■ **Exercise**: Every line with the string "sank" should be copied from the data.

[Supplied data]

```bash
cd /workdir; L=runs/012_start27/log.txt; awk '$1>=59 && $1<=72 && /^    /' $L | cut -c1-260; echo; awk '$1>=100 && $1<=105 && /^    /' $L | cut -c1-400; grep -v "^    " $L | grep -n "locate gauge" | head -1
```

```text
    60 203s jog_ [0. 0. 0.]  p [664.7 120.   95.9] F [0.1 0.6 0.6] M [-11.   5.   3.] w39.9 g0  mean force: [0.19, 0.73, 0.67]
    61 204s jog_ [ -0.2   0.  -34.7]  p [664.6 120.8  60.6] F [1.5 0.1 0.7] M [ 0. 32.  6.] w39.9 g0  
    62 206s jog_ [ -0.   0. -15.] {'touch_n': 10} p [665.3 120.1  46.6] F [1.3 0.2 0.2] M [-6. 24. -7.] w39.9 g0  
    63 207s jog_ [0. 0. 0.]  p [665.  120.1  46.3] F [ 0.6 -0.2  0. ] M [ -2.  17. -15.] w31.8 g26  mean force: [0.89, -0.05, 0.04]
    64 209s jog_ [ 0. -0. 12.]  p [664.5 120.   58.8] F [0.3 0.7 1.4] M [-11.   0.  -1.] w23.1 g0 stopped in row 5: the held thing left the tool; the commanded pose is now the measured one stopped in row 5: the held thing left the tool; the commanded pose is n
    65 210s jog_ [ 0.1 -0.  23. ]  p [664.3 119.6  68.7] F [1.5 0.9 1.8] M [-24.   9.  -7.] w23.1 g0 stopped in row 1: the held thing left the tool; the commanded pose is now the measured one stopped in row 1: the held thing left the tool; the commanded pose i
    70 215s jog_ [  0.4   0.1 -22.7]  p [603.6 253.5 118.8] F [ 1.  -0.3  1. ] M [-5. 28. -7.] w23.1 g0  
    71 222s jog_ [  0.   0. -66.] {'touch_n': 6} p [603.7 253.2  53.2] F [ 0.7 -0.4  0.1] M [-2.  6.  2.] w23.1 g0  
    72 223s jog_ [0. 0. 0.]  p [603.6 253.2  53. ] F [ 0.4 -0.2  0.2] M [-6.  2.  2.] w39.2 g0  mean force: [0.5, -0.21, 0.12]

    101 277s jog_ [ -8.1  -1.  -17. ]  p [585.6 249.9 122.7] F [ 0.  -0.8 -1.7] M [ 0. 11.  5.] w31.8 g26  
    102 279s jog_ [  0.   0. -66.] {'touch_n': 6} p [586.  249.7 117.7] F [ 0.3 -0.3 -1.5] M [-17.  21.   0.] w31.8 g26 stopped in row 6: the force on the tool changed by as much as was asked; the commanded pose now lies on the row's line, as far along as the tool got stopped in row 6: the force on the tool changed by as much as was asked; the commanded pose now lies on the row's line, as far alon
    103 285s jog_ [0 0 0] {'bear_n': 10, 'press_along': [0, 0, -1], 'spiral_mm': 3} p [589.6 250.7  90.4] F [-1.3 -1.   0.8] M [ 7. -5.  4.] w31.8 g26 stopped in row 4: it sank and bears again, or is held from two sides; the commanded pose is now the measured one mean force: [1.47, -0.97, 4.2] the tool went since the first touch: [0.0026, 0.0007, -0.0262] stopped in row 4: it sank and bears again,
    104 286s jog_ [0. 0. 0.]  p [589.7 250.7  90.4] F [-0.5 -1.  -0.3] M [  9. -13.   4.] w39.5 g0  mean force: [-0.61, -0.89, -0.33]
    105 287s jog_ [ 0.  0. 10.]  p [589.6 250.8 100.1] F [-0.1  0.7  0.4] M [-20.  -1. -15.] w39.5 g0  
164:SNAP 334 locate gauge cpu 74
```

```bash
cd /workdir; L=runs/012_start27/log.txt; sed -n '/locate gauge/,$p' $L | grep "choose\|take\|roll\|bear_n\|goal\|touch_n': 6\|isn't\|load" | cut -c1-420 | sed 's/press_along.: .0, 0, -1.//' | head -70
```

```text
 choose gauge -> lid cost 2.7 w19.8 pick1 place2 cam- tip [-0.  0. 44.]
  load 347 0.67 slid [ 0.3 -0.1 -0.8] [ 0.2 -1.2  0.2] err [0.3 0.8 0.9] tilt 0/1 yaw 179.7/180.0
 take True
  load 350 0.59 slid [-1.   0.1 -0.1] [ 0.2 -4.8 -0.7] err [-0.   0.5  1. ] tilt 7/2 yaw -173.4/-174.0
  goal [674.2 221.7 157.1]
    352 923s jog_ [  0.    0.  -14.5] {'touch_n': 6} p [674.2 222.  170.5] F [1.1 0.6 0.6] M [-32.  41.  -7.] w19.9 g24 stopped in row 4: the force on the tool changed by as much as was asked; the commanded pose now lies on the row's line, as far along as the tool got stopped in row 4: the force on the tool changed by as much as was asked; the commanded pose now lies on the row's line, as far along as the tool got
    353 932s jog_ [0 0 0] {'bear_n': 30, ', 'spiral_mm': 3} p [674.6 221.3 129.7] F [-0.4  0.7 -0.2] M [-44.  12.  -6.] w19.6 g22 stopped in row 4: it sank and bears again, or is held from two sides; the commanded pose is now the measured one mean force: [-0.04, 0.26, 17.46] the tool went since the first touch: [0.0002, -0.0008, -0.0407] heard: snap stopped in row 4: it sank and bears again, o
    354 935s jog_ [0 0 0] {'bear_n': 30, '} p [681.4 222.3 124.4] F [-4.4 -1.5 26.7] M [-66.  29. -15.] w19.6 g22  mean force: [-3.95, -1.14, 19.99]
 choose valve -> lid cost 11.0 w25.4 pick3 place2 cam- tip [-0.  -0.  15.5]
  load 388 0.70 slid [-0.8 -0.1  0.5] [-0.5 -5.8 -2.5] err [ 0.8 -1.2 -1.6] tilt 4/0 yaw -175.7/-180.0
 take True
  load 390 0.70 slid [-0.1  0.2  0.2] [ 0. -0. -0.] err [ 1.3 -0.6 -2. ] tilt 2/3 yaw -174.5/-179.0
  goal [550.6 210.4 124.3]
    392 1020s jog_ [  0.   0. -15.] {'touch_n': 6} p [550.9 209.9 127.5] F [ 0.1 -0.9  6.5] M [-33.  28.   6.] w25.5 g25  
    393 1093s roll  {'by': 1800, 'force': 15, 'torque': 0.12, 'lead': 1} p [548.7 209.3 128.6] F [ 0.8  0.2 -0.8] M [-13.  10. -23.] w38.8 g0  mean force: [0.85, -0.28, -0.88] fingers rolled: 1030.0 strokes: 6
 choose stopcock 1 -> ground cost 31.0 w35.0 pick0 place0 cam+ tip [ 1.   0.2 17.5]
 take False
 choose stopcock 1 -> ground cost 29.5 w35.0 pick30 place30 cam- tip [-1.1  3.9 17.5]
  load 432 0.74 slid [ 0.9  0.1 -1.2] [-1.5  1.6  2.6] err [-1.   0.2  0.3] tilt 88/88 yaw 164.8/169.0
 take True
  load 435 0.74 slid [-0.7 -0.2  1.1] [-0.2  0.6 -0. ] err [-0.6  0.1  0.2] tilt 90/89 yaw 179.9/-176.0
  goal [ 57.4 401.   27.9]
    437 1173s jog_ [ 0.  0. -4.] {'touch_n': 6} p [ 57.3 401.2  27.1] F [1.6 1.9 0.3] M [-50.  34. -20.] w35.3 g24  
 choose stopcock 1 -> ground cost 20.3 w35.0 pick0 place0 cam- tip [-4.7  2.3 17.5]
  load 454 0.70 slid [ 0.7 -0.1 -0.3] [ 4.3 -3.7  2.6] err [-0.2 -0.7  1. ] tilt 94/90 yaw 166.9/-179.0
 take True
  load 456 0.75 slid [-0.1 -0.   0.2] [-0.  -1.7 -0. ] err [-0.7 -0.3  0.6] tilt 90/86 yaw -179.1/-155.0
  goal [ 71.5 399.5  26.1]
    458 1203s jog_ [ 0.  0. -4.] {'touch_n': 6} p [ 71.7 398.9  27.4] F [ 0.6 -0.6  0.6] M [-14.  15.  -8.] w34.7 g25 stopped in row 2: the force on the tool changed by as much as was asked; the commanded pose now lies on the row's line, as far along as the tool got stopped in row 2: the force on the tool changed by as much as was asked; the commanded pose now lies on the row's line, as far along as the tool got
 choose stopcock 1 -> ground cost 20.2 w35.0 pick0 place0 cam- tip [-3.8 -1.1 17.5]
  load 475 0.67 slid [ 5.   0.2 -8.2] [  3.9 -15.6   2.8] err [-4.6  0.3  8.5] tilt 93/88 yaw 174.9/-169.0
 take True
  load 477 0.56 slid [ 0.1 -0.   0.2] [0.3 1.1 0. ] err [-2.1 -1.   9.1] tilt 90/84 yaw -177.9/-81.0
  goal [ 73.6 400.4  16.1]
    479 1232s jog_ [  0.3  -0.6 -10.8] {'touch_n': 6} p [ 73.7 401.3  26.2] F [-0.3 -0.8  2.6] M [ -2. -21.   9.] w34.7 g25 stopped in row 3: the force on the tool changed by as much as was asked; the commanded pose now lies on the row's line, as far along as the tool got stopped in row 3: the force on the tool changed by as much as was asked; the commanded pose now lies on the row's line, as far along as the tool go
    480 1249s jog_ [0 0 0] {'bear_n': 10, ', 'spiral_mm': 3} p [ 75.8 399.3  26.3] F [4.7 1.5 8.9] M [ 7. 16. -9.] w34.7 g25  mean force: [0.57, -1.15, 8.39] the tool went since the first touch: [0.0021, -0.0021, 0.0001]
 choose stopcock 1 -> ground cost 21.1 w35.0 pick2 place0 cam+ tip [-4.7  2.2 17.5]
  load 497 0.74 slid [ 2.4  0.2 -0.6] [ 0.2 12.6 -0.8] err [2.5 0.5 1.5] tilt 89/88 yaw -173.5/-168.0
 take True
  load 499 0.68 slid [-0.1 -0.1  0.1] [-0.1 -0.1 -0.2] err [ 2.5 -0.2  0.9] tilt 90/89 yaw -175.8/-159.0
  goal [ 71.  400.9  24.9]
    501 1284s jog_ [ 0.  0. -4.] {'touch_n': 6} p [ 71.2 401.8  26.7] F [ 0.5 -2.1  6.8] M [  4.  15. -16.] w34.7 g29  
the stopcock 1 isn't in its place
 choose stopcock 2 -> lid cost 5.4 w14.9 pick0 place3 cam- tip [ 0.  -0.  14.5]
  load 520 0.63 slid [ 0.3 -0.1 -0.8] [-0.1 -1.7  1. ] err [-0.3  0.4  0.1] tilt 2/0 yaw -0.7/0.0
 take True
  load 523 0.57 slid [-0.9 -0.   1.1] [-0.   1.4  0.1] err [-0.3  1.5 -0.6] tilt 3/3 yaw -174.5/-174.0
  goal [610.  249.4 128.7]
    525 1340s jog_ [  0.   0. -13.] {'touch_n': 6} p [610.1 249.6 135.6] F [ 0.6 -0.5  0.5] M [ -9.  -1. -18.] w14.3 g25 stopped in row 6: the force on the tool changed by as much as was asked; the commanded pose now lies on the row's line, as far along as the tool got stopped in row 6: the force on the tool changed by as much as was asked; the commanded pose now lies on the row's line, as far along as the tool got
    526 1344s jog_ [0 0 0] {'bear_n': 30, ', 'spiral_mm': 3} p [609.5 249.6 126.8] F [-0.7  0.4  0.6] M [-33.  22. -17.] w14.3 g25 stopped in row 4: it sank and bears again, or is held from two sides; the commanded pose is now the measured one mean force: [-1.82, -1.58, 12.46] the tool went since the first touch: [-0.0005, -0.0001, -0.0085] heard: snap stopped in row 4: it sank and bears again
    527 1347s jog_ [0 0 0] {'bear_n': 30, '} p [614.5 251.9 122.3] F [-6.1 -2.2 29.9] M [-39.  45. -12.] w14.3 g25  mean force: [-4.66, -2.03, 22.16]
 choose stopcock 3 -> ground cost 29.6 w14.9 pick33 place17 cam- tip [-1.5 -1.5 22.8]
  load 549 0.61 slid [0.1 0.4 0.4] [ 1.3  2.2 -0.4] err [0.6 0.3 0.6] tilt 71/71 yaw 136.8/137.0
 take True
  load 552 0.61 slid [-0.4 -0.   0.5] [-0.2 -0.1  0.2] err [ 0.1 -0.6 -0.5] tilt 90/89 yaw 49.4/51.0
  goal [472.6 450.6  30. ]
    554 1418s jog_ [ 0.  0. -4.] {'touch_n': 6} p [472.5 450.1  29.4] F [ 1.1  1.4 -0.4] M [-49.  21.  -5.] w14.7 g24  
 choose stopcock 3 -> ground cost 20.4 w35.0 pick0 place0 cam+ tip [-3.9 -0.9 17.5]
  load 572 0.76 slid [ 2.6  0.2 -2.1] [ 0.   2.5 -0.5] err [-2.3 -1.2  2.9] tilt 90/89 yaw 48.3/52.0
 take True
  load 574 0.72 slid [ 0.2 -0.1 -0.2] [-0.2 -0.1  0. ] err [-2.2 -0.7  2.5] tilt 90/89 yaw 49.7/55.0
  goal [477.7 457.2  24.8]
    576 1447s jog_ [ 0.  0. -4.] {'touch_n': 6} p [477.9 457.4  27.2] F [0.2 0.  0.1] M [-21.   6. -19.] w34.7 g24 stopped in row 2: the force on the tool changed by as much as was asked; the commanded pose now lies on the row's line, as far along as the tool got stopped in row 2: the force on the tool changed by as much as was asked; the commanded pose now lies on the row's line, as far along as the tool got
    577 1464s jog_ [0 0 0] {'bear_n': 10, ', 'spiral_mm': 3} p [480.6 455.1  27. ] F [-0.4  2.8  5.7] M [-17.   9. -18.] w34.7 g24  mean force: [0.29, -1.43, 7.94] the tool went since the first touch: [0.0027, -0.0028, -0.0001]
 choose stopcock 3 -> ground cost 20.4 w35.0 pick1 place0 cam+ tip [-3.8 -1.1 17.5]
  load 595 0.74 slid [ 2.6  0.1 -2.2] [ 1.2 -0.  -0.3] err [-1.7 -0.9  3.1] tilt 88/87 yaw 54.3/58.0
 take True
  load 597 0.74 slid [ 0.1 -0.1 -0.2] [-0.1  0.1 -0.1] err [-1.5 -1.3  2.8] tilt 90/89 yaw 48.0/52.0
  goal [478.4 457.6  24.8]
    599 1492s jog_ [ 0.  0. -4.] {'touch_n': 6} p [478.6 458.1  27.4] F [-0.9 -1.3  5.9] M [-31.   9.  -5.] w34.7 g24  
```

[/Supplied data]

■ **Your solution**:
    103 285s jog_ [0 0 0] {'bear_n': 10, 'press_along': [0, 0, -1], 'spiral_mm': 3} p [589.6 250.7  90.4] F [-1.3 -1.   0.8] M [ 7. -5.  4.] w31.8 g26 stopped in row 4: it sank and bears again, or is held from two sides; the commanded pose is now the measured one mean force: [1.47, -0.97, 4.2] the tool went since the first touch: [0.0026, 0.0007, -0.0262] stopped in row 4: it sank and bears again,
    353 932s jog_ [0 0 0] {'bear_n': 30, ', 'spiral_mm': 3} p [674.6 221.3 129.7] F [-0.4  0.7 -0.2] M [-44.  12.  -6.] w19.6 g22 stopped in row 4: it sank and bears again, or is held from two sides; the commanded pose is now the measured one mean force: [-0.04, 0.26, 17.46] the tool went since the first touch: [0.0002, -0.0008, -0.0407] heard: snap stopped in row 4: it sank and bears again, o
    526 1344s jog_ [0 0 0] {'bear_n': 30, ', 'spiral_mm': 3} p [609.5 249.6 126.8] F [-0.7  0.4  0.6] M [-33.  22. -17.] w14.3 g25 stopped in row 4: it sank and bears again, or is held from two sides; the commanded pose is now the measured one mean force: [-1.82, -1.58, 12.46] the tool went since the first touch: [-0.0005, -0.0001, -0.0085] heard: snap stopped in row 4: it sank and bears again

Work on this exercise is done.